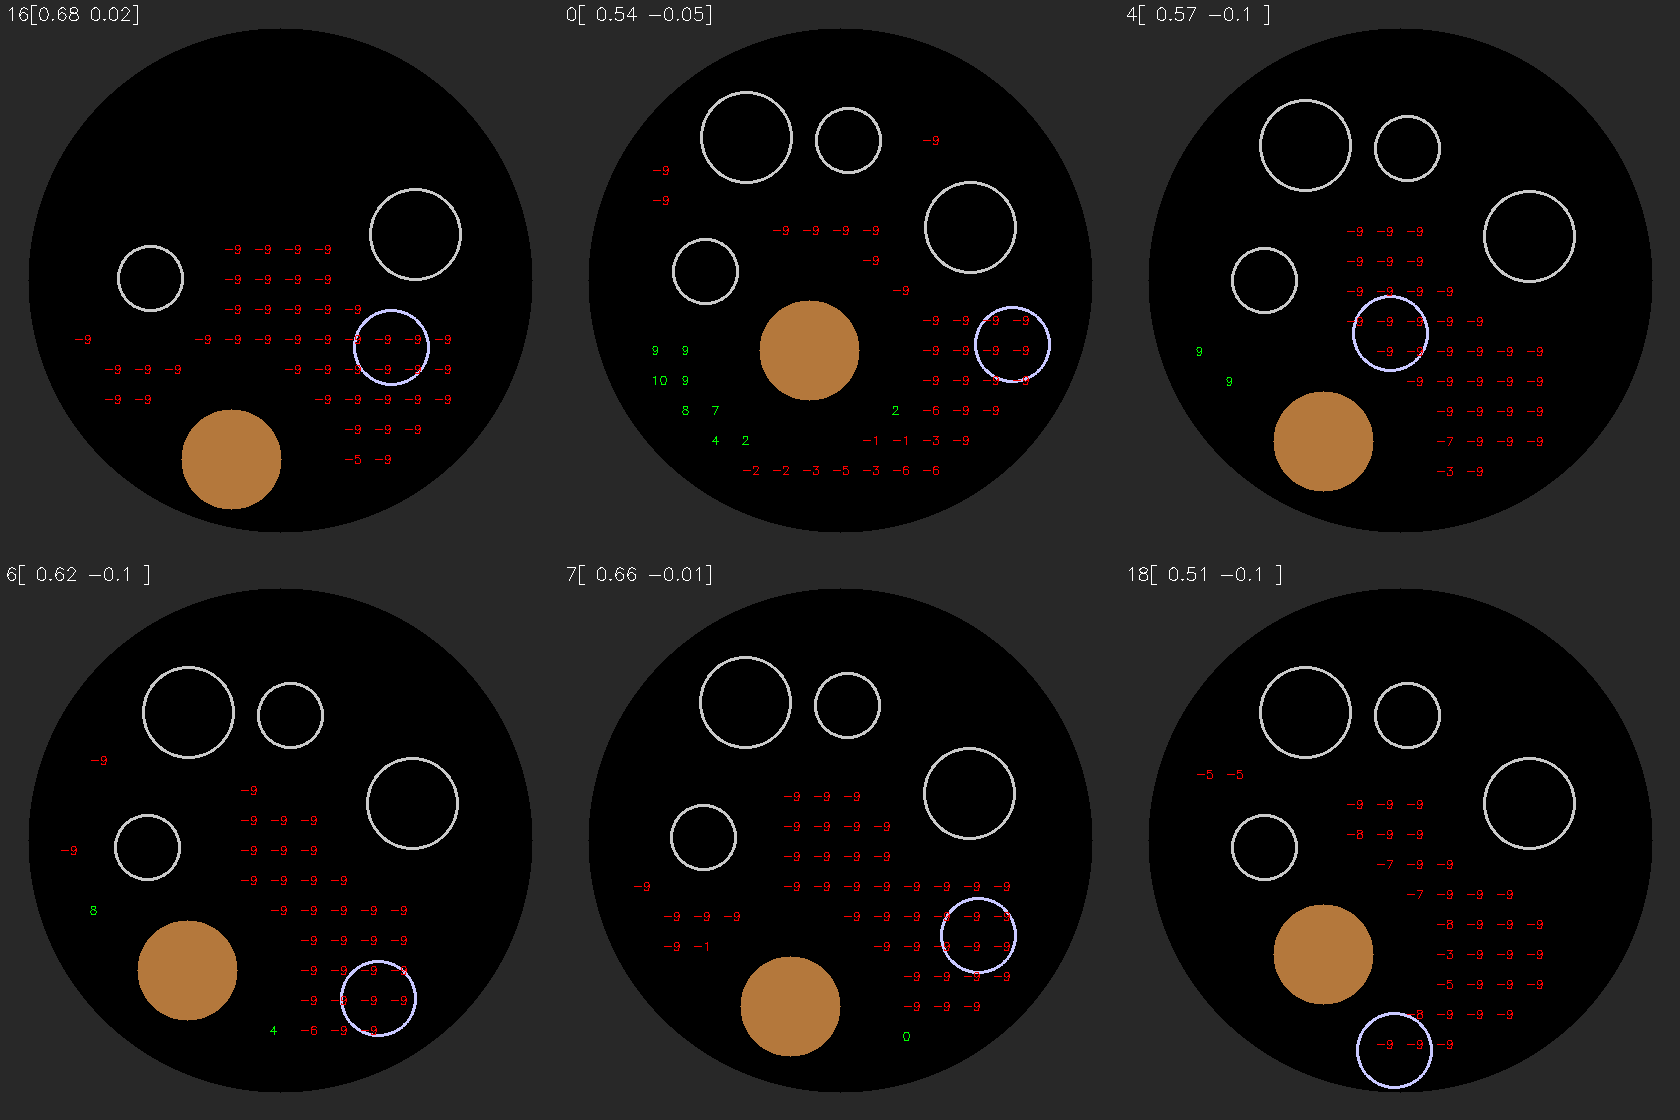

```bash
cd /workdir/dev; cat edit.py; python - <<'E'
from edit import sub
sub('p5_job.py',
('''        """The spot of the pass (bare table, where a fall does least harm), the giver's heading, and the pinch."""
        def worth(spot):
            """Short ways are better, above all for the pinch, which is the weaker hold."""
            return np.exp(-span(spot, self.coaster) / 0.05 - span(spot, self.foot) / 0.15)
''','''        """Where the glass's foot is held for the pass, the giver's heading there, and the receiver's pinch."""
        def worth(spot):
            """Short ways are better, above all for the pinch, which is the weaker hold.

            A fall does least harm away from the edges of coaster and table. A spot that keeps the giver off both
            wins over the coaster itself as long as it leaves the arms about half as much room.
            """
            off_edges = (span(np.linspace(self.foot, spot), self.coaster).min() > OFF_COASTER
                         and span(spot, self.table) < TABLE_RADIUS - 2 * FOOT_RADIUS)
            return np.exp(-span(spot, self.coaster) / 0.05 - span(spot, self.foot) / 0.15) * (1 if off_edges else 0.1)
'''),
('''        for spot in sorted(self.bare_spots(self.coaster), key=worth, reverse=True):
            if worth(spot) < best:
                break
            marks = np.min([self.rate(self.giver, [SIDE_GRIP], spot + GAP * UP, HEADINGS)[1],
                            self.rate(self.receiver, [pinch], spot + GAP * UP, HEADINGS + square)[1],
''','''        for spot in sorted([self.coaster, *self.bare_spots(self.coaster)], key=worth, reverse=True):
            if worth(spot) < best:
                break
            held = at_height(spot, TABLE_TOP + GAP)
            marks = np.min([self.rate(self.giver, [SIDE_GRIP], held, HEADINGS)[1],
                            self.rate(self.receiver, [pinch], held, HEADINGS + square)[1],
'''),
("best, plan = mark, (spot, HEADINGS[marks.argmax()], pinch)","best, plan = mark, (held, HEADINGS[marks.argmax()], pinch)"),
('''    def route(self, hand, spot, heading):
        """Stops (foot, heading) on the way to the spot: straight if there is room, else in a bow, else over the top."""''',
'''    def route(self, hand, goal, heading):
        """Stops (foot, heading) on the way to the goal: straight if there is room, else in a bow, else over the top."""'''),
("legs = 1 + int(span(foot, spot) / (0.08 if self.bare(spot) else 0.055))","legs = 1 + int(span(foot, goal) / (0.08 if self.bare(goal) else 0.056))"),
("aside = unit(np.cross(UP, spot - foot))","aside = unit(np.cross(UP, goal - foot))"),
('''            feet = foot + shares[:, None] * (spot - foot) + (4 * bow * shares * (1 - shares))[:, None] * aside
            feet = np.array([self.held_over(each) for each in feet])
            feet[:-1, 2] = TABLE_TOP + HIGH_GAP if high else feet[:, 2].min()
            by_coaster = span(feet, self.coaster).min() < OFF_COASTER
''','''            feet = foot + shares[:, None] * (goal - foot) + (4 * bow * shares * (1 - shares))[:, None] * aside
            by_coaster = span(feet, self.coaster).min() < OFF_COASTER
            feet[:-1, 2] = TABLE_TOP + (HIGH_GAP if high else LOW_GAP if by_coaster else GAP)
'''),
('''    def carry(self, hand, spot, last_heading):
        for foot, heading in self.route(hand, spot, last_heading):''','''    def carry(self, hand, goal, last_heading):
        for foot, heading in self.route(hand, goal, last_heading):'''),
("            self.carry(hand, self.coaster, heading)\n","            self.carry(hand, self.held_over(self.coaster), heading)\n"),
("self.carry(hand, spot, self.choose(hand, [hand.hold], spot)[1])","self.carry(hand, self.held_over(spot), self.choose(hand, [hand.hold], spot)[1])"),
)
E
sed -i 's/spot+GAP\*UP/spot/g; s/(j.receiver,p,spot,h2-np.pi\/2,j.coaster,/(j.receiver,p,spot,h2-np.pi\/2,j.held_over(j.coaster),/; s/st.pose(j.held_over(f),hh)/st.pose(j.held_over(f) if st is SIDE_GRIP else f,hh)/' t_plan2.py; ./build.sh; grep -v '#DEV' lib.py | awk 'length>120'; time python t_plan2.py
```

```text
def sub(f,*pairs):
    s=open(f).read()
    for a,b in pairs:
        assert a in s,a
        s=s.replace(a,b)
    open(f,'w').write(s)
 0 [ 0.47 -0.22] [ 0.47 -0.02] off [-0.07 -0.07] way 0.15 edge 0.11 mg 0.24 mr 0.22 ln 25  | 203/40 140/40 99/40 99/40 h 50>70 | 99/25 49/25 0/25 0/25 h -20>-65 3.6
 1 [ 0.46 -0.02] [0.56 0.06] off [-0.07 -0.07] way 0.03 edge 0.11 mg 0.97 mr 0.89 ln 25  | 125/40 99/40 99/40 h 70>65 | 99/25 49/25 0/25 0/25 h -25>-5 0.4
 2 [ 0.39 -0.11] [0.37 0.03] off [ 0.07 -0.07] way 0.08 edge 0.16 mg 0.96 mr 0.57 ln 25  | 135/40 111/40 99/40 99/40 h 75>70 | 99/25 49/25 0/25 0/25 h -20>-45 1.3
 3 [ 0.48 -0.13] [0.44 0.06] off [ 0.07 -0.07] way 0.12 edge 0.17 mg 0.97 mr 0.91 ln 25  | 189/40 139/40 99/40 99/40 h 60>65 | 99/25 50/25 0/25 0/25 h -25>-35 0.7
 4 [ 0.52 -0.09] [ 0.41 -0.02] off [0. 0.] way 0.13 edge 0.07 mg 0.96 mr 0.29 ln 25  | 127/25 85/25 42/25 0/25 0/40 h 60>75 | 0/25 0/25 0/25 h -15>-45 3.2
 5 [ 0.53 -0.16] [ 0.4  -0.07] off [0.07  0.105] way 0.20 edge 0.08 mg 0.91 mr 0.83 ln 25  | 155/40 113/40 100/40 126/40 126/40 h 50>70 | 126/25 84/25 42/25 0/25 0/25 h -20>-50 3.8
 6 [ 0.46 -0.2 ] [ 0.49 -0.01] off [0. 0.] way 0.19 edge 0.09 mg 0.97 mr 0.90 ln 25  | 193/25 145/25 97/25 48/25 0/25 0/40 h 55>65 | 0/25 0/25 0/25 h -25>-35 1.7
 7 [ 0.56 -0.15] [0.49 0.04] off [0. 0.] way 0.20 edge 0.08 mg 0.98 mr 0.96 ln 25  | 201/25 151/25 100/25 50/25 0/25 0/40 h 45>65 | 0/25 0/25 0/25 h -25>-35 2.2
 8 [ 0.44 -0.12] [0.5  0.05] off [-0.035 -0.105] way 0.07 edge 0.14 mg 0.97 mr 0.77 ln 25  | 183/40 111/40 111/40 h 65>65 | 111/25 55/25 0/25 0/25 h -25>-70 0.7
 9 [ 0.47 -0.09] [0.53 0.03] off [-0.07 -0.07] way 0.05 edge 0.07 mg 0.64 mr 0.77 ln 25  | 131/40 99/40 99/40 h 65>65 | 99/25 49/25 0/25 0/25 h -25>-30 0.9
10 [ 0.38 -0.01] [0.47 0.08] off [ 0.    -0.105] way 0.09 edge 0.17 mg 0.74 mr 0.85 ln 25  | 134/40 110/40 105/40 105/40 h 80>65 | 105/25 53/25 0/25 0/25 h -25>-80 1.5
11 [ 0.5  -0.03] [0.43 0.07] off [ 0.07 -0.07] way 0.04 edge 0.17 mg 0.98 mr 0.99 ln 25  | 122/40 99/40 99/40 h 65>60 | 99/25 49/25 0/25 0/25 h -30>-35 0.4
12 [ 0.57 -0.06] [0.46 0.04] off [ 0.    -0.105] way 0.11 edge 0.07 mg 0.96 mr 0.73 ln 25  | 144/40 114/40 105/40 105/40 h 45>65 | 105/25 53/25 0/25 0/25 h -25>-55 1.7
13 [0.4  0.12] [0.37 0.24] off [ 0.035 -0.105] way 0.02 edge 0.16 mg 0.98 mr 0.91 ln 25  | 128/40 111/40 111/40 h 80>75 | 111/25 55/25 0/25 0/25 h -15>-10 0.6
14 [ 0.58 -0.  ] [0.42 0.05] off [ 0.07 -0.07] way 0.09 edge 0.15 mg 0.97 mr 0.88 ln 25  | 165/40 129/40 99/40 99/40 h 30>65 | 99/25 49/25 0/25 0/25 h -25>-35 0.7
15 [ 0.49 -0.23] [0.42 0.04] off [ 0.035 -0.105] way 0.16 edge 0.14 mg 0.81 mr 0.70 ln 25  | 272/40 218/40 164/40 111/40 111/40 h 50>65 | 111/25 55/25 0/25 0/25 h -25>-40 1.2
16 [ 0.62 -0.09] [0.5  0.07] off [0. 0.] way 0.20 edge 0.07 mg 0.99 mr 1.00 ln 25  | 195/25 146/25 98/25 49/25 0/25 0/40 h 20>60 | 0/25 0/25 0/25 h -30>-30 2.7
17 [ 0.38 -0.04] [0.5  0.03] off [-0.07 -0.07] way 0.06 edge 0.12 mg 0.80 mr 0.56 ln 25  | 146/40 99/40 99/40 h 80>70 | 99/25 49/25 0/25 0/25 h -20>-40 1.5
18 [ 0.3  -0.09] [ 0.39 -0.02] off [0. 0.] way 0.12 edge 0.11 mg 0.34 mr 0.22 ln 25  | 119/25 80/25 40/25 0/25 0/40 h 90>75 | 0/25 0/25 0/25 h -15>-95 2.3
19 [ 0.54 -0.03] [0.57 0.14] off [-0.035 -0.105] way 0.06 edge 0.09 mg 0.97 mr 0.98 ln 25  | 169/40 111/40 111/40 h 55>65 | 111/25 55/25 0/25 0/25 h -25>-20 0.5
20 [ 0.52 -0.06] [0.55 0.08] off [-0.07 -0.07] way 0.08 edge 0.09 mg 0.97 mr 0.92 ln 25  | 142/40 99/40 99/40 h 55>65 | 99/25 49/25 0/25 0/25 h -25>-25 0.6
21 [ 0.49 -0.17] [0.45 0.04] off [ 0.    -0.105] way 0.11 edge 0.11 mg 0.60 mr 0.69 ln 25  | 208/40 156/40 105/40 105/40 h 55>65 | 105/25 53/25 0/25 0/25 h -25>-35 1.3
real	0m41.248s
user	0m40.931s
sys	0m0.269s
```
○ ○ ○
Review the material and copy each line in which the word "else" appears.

            return np.exp(-span(spot, self.coaster) / 0.05 - span(spot, self.foot) / 0.15) * (1 if off_edges else 0.1)
        """Stops (foot, heading) on the way to the spot: straight if there is room, else in a bow, else over the top."""''',
        """Stops (foot, heading) on the way to the goal: straight if there is room, else in a bow, else over the top."""'''),
("legs = 1 + int(span(foot, spot) / (0.08 if self.bare(spot) else 0.055))","legs = 1 + int(span(foot, goal) / (0.08 if self.bare(goal) else 0.056))"),
            feet[:-1, 2] = TABLE_TOP + HIGH_GAP if high else feet[:, 2].min()
            feet[:-1, 2] = TABLE_TOP + (HIGH_GAP if high else LOW_GAP if by_coaster else GAP)
sed -i 's/spot+GAP\*UP/spot/g; s/(j.receiver,p,spot,h2-np.pi\/2,j.coaster,/(j.receiver,p,spot,h2-np.pi\/2,j.held_over(j.coaster),/; s/st.pose(j.held_over(f),hh)/st.pose(j.held_over(f) if st is SIDE_GRIP else f,hh)/' t_plan2.py; ./build.sh; grep -v '#DEV' lib.py | awk 'length>120'; time python t_plan2.py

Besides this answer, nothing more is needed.